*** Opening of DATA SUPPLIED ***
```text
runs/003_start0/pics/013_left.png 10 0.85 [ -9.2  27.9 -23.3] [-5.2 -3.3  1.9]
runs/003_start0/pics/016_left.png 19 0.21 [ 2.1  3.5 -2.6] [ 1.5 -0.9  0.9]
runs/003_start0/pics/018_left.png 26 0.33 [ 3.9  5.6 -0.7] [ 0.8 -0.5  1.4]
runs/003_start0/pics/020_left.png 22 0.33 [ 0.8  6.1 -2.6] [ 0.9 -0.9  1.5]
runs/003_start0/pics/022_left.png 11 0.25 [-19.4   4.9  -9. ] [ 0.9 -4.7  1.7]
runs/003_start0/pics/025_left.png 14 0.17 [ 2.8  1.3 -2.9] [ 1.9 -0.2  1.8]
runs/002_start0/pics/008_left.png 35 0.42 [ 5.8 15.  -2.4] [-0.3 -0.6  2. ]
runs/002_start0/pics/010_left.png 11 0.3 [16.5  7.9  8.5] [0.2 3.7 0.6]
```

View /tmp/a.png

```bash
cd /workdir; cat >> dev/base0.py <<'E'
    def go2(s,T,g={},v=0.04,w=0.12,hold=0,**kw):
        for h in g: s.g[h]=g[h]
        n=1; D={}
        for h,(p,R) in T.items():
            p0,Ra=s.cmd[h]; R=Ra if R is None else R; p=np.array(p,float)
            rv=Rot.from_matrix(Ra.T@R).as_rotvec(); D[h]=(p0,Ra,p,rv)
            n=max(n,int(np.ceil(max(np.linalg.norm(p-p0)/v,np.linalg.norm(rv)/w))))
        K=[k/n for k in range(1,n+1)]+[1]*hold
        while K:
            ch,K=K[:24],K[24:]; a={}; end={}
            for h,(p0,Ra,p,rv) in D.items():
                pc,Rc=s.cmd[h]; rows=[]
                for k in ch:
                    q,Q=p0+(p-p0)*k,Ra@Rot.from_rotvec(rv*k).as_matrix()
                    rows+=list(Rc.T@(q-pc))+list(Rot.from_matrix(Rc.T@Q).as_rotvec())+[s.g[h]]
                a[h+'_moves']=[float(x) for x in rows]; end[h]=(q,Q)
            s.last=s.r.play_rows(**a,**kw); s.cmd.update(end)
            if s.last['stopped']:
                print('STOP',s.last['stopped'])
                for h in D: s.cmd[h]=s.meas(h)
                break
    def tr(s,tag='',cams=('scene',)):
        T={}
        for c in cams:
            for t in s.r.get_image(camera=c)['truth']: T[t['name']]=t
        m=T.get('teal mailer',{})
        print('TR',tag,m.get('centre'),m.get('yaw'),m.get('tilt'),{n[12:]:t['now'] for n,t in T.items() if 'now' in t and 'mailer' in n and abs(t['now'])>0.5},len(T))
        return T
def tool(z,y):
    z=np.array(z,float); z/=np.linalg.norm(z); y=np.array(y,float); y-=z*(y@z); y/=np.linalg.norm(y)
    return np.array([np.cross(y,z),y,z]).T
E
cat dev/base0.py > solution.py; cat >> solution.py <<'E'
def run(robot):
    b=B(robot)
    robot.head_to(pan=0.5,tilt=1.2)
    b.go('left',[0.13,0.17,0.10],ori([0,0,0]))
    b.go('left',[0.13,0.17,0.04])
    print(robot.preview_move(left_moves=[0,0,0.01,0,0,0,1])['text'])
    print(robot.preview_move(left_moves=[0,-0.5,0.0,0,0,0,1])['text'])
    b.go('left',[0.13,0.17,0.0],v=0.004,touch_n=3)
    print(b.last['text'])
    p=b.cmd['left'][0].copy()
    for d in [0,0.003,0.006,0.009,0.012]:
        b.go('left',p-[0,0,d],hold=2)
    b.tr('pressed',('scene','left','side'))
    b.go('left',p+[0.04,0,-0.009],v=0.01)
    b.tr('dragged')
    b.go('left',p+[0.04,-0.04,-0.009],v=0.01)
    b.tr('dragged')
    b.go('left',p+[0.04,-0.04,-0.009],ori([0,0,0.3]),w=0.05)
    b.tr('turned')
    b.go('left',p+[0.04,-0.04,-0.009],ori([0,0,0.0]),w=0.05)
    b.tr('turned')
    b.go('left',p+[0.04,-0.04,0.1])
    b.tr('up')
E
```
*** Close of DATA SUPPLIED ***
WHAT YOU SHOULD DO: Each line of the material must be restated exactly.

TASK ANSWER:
```text
runs/003_start0/pics/013_left.png 10 0.85 [ -9.2  27.9 -23.3] [-5.2 -3.3  1.9]
runs/003_start0/pics/016_left.png 19 0.21 [ 2.1  3.5 -2.6] [ 1.5 -0.9  0.9]
runs/003_start0/pics/018_left.png 26 0.33 [ 3.9  5.6 -0.7] [ 0.8 -0.5  1.4]
runs/003_start0/pics/020_left.png 22 0.33 [ 0.8  6.1 -2.6] [ 0.9 -0.9  1.5]
runs/003_start0/pics/022_left.png 11 0.25 [-19.4   4.9  -9. ] [ 0.9 -4.7  1.7]
runs/003_start0/pics/025_left.png 14 0.17 [ 2.8  1.3 -2.9] [ 1.9 -0.2  1.8]
runs/002_start0/pics/008_left.png 35 0.42 [ 5.8 15.  -2.4] [-0.3 -0.6  2. ]
runs/002_start0/pics/010_left.png 11 0.3 [16.5  7.9  8.5] [0.2 3.7 0.6]
```

View /tmp/a.png

```bash
cd /workdir; cat >> dev/base0.py <<'E'
    def go2(s,T,g={},v=0.04,w=0.12,hold=0,**kw):
        for h in g: s.g[h]=g[h]
        n=1; D={}
        for h,(p,R) in T.items():
            p0,Ra=s.cmd[h]; R=Ra if R is None else R; p=np.array(p,float)
            rv=Rot.from_matrix(Ra.T@R).as_rotvec(); D[h]=(p0,Ra,p,rv)
            n=max(n,int(np.ceil(max(np.linalg.norm(p-p0)/v,np.linalg.norm(rv)/w))))
        K=[k/n for k in range(1,n+1)]+[1]*hold
        while K:
            ch,K=K[:24],K[24:]; a={}; end={}
            for h,(p0,Ra,p,rv) in D.items():
                pc,Rc=s.cmd[h]; rows=[]
                for k in ch:
                    q,Q=p0+(p-p0)*k,Ra@Rot.from_rotvec(rv*k).as_matrix()
                    rows+=list(Rc.T@(q-pc))+list(Rot.from_matrix(Rc.T@Q).as_rotvec())+[s.g[h]]
                a[h+'_moves']=[float(x) for x in rows]; end[h]=(q,Q)
            s.last=s.r.play_rows(**a,**kw); s.cmd.update(end)
            if s.last['stopped']:
                print('STOP',s.last['stopped'])
                for h in D: s.cmd[h]=s.meas(h)
                break
    def tr(s,tag='',cams=('scene',)):
        T={}
        for c in cams:
            for t in s.r.get_image(camera=c)['truth']: T[t['name']]=t
        m=T.get('teal mailer',{})
        print('TR',tag,m.get('centre'),m.get('yaw'),m.get('tilt'),{n[12:]:t['now'] for n,t in T.items() if 'now' in t and 'mailer' in n and abs(t['now'])>0.5},len(T))
        return T
def tool(z,y):
    z=np.array(z,float); z/=np.linalg.norm(z); y=np.array(y,float); y-=z*(y@z); y/=np.linalg.norm(y)
    return np.array([np.cross(y,z),y,z]).T
E
cat dev/base0.py > solution.py; cat >> solution.py <<'E'
def run(robot):
    b=B(robot)
    robot.head_to(pan=0.5,tilt=1.2)
    b.go('left',[0.13,0.17,0.10],ori([0,0,0]))
    b.go('left',[0.13,0.17,0.04])
    print(robot.preview_move(left_moves=[0,0,0.01,0,0,0,1])['text'])
    print(robot.preview_move(left_moves=[0,-0.5,0.0,0,0,0,1])['text'])
    b.go('left',[0.13,0.17,0.0],v=0.004,touch_n=3)
    print(b.last['text'])
    p=b.cmd['left'][0].copy()
    for d in [0,0.003,0.006,0.009,0.012]:
        b.go('left',p-[0,0,d],hold=2)
    b.tr('pressed',('scene','left','side'))
    b.go('left',p+[0.04,0,-0.009],v=0.01)
    b.tr('dragged')
    b.go('left',p+[0.04,-0.04,-0.009],v=0.01)
    b.tr('dragged')
    b.go('left',p+[0.04,-0.04,-0.009],ori([0,0,0.3]),w=0.05)
    b.tr('turned')
    b.go('left',p+[0.04,-0.04,-0.009],ori([0,0,0.0]),w=0.05)
    b.tr('turned')
    b.go('left',p+[0.04,-0.04,0.1])
    b.tr('up')
E
```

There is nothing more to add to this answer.